The University of Texas has embarked on a new study aimed at determining the best way to preserve the history of online games.
“It’s a huge challenge for archivists to deal with digital information,” said Professor Megan Winget of the university’s School of Information, who is serving as coordinator on the project. “One of the most interesting problems for digital preservation is interactivity and how difficult that is to preserve.”
Interviews with game developers that focus on the process of creating games will be a central part of the project, and feedback from beta testers will also be useful with regards to how it influences a title’s development. Winget said information taken from these interviews will help determine how the project goes about preserving “malleable” media. “When you are trying to preserve anything, you are trying to preserve the most important things about that artifact,” she said. “With videogames we do not yet know what is important.”
“We want to raise the consciousness in the industry about how important these records are,” she continued. “I do not think they save anything or it’s saved in such a way that they would not be able to recognize the significance of what they are holding.”
Winget also expressed interest in talking to gamers who were involved in landmark events in online games, citing examples such as the assassination of Lord British in Ultima Online or the infamous Corrupted Blood plague in World of Warcraft. She said she was particularly interested in “oral histories” of these events, as well as any media collected by gamers as these events were taking place.

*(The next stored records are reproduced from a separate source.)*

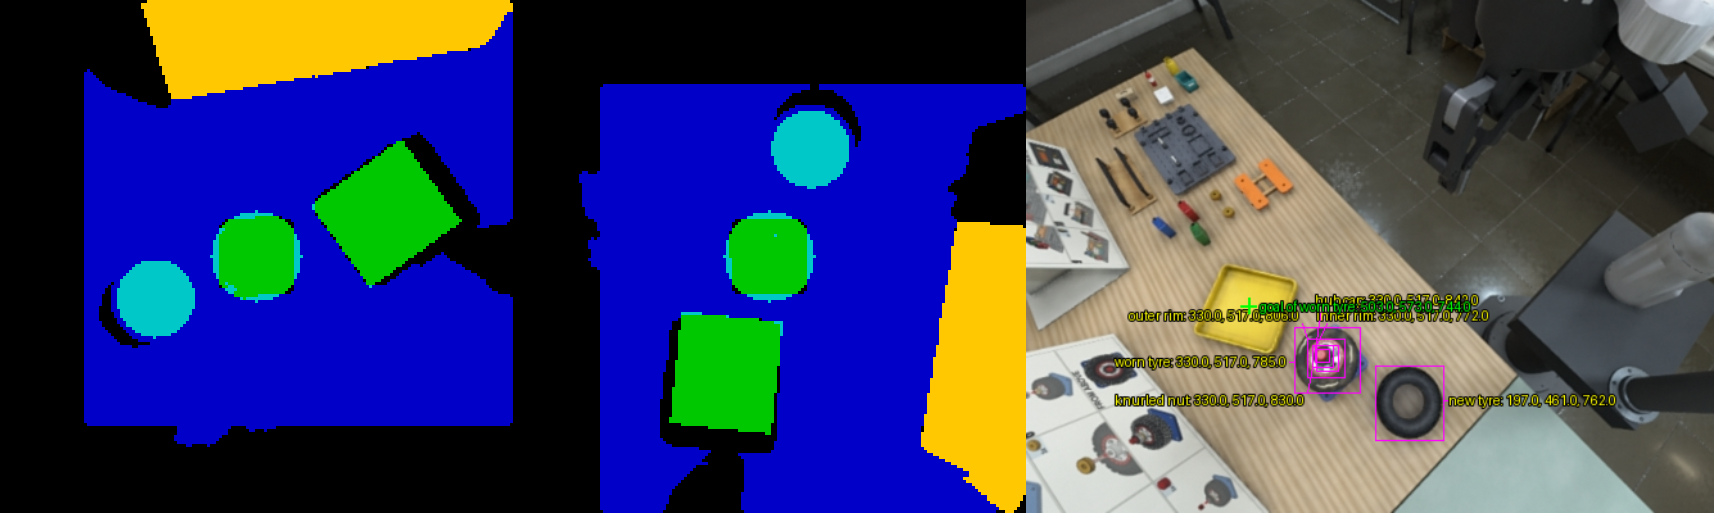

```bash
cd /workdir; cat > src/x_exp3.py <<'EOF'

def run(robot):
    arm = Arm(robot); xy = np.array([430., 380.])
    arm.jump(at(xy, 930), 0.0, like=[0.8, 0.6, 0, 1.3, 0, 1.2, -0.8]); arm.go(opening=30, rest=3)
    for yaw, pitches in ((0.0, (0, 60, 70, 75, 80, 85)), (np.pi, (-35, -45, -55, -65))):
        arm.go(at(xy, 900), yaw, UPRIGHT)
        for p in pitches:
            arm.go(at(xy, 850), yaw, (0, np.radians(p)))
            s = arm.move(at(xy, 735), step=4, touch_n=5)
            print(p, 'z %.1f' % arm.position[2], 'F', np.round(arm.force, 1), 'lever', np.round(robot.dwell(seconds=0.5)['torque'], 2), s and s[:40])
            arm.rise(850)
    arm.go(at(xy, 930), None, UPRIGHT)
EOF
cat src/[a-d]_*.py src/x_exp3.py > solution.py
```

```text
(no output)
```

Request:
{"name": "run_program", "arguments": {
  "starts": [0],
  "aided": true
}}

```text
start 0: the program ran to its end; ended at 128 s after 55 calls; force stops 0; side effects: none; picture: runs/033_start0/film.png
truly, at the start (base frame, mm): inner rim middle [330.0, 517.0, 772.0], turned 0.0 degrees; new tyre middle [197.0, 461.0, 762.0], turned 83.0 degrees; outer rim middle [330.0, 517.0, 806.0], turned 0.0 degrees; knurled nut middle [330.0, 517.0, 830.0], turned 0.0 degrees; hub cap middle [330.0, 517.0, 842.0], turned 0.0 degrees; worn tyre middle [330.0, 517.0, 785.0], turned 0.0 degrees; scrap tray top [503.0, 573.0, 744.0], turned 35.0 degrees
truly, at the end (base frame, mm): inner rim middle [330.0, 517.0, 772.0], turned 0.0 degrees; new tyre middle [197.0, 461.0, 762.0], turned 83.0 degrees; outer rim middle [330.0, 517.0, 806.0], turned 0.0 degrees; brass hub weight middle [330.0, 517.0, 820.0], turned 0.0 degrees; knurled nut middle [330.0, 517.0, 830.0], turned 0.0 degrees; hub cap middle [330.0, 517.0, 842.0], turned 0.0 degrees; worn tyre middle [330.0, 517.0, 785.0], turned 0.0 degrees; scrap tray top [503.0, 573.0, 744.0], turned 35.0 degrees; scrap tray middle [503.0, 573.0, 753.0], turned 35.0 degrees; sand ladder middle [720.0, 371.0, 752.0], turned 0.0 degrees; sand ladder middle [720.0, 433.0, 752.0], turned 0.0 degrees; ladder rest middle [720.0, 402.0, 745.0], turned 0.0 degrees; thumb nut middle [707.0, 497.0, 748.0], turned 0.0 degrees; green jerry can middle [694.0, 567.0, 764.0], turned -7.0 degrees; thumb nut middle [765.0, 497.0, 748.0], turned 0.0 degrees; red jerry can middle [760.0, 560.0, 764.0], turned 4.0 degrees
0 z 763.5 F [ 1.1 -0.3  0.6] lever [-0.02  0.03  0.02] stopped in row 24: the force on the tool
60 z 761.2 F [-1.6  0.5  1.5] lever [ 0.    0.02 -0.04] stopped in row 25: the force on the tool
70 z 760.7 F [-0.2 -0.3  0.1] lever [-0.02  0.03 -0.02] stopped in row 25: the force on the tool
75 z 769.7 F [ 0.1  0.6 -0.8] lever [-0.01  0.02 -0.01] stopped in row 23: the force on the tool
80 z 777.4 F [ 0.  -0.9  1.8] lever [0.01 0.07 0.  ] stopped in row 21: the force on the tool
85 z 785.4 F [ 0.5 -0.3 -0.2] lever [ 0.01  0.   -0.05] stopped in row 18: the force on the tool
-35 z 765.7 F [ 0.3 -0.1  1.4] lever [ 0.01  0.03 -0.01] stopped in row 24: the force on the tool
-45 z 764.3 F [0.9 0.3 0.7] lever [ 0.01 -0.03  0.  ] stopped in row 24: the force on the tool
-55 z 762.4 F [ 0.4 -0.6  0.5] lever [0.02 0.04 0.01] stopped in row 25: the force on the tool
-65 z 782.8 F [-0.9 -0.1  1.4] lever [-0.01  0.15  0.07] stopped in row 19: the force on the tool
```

The technology behind these games is often a stumbling block, Winget said, because digital media degrades so fast. “You cannot just throw everything into a box and put it in the attic so in 50 years your kids can look at it,” she said. Rory McLeod, digital preservation manager at the British Library, agreed, saying older technologies could sometimes prove “troublesome” during archiving efforts. “Old digital cameras do pose a problem,” he said. “The RAW formats that camera capture images in are proprietary in nature so this raises issues about accessibility if the information about that RAW format is lost.”
Of even greater importance, however, is the potential for difficulty with copyright legislation. “As more and more information is published in e-only formats, the legislation must keep pace so that we as digital librarians can keep this information safe without the threat of legal issues hanging over us,” McLeod said. “We are far from drowning in digital data as our skills have come a long way. It’s more a case of not drowning but waving.”